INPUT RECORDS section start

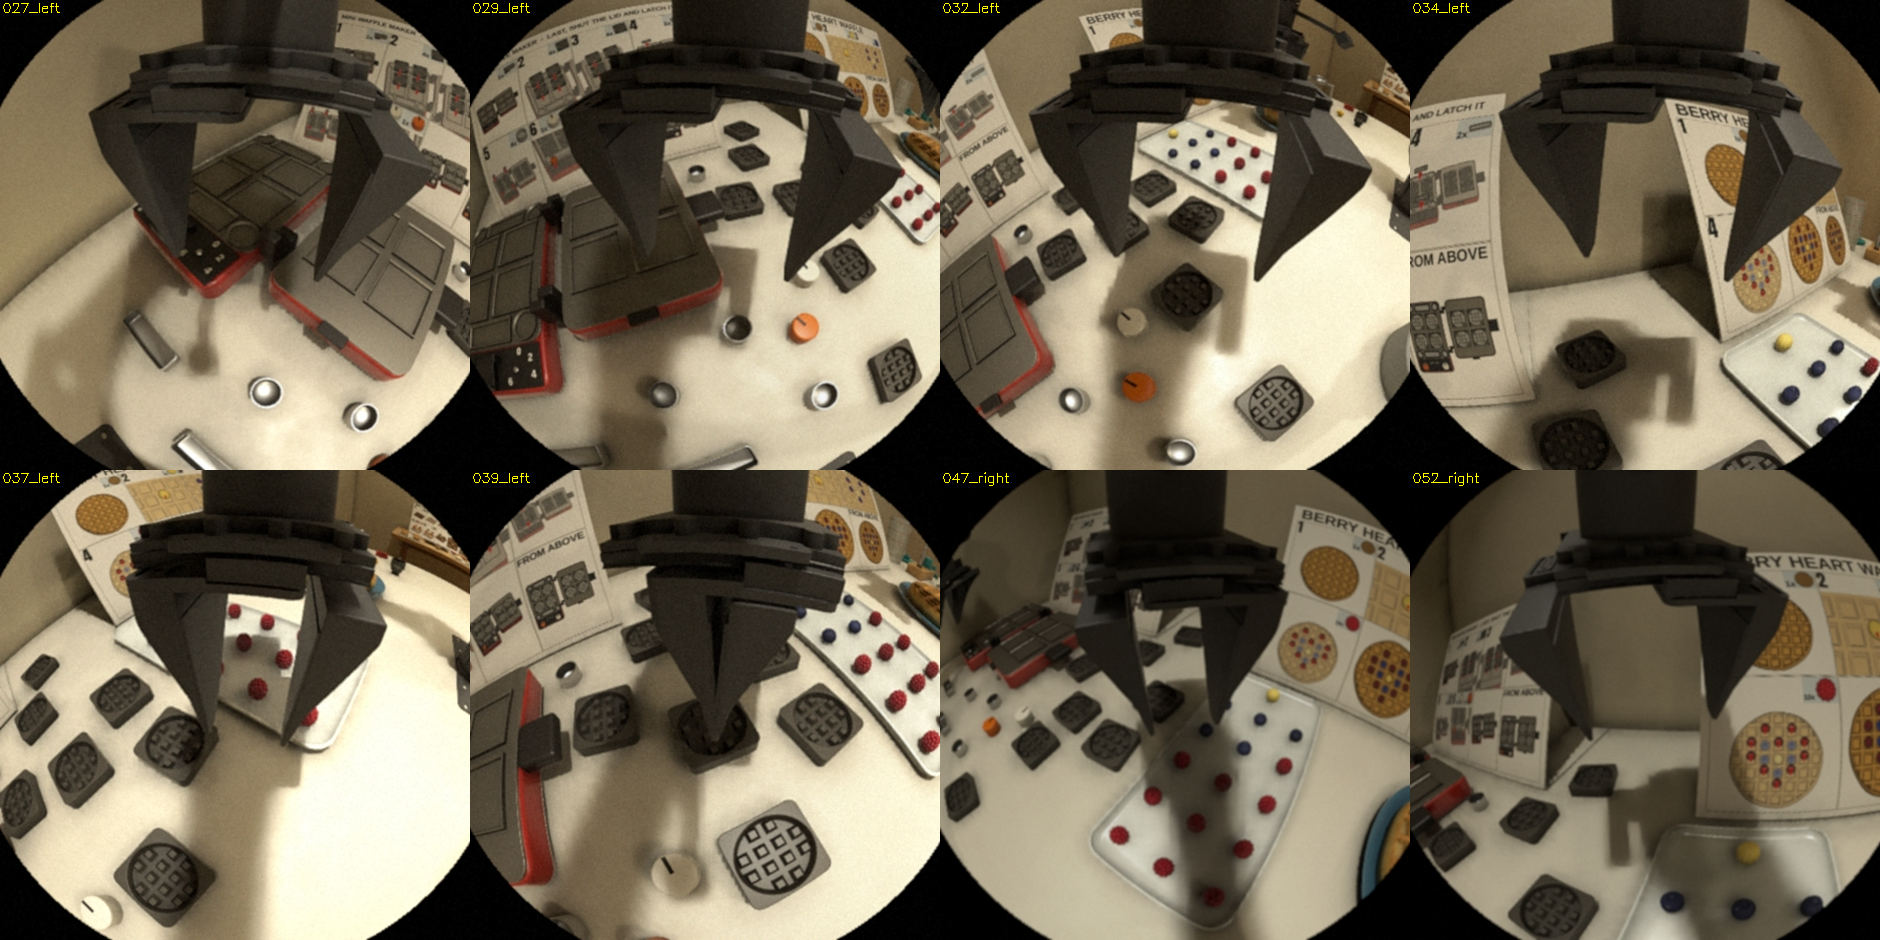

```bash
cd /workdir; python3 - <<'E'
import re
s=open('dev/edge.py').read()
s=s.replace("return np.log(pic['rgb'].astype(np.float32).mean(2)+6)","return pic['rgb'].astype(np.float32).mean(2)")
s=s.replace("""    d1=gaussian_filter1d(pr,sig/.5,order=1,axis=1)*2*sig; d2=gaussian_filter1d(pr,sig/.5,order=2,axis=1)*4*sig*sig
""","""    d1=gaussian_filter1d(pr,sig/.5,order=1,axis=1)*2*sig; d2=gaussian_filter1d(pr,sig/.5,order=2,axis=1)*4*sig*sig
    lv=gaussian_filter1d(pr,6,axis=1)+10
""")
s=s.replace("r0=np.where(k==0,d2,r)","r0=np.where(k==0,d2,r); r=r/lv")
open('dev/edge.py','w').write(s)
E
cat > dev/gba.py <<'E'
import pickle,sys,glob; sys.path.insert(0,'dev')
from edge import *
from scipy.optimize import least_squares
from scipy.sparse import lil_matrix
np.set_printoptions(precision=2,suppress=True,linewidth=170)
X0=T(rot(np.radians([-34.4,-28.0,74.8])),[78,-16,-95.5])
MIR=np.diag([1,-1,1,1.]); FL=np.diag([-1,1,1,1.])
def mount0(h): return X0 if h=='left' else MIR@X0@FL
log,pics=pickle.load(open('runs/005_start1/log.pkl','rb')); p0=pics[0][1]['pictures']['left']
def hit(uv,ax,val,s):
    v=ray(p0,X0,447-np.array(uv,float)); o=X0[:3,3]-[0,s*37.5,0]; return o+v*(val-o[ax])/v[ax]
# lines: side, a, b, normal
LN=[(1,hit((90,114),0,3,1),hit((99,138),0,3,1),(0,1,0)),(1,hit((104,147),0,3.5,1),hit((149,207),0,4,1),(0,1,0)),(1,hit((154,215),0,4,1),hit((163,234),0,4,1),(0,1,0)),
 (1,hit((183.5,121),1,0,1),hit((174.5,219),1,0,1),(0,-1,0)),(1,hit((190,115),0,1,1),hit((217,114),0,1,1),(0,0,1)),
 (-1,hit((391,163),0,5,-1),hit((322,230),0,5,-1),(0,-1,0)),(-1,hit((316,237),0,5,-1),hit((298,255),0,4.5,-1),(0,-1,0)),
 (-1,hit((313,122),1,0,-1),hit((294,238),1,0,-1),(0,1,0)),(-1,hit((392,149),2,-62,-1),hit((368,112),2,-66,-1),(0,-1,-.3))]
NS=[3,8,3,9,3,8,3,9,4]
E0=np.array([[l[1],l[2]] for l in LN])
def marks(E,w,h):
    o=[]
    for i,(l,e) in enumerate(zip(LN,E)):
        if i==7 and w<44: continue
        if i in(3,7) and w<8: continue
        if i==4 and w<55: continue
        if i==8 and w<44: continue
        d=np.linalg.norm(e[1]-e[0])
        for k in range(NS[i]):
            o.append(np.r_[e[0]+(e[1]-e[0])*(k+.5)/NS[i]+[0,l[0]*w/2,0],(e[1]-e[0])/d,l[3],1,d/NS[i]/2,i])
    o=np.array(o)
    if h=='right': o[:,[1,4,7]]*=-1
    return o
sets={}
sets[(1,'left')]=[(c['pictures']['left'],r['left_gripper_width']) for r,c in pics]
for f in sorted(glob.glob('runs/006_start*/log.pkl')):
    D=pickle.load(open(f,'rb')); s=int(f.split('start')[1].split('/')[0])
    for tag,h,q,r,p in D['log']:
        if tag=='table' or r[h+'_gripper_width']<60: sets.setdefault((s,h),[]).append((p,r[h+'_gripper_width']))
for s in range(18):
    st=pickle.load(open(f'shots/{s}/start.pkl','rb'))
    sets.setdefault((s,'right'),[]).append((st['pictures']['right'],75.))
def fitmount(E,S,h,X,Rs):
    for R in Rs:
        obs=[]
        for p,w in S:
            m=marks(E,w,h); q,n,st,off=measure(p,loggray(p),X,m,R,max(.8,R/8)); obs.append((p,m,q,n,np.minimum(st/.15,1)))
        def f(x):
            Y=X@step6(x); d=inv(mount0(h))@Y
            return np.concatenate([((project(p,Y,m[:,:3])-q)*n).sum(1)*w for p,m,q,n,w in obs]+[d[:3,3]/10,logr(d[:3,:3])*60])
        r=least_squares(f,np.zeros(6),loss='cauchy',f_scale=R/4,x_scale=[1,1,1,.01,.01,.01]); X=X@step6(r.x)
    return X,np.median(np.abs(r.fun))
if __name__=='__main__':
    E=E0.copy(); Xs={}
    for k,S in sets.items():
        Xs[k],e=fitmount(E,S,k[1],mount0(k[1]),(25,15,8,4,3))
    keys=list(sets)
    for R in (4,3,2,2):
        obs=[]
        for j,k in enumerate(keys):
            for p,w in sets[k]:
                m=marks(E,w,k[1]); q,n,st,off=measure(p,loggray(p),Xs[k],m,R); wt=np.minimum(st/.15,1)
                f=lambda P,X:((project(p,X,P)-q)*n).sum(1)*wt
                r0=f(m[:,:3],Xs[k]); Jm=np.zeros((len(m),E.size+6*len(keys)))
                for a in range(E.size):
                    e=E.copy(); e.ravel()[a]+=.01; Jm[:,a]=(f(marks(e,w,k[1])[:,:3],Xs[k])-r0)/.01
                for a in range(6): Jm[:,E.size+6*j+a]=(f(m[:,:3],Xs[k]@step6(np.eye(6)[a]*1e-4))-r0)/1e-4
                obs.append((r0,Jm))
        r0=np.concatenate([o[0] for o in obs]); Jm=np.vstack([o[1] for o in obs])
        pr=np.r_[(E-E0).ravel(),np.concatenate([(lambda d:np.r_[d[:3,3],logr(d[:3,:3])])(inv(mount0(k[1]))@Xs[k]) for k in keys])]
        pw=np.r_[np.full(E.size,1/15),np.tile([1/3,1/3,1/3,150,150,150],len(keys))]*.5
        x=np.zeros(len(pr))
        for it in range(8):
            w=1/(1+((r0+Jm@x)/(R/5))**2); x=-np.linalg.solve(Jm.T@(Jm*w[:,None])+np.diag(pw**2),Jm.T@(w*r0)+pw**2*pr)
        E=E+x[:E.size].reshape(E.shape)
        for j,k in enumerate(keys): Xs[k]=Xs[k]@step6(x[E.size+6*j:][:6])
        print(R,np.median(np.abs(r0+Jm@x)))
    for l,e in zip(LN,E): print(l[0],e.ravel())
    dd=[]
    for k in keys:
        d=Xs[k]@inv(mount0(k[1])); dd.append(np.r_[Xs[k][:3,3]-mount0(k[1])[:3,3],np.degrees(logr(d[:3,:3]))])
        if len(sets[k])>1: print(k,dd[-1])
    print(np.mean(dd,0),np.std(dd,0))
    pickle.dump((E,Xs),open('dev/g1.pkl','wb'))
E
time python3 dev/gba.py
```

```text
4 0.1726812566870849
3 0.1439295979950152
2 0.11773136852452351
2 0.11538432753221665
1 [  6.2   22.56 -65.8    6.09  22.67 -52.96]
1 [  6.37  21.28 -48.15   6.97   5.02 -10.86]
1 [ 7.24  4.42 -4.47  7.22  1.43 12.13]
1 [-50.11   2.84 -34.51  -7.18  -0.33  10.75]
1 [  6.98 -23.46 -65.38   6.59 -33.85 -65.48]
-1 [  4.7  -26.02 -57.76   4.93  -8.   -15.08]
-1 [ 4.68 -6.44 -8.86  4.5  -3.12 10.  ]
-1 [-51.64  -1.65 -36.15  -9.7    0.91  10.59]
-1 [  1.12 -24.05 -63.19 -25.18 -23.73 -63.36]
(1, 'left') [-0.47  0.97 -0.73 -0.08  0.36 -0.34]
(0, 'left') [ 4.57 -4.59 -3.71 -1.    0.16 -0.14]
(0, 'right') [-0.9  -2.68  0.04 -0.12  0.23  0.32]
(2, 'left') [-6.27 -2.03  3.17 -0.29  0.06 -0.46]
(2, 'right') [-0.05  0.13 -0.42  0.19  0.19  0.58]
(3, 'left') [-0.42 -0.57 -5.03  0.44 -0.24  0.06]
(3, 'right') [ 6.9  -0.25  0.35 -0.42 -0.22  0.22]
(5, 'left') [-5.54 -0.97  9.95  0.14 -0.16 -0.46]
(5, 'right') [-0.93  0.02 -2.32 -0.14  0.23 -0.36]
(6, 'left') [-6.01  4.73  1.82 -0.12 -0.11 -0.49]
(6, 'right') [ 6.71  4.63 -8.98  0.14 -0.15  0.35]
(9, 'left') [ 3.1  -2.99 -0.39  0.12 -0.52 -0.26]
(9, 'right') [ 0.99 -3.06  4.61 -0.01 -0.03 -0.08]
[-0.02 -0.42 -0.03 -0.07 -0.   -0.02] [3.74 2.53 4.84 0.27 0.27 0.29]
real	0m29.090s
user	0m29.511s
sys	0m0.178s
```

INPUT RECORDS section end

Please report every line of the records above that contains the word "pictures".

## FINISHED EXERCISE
log,pics=pickle.load(open('runs/005_start1/log.pkl','rb')); p0=pics[0][1]['pictures']['left']
sets[(1,'left')]=[(c['pictures']['left'],r['left_gripper_width']) for r,c in pics]
    sets.setdefault((s,'right'),[]).append((st['pictures']['right'],75.))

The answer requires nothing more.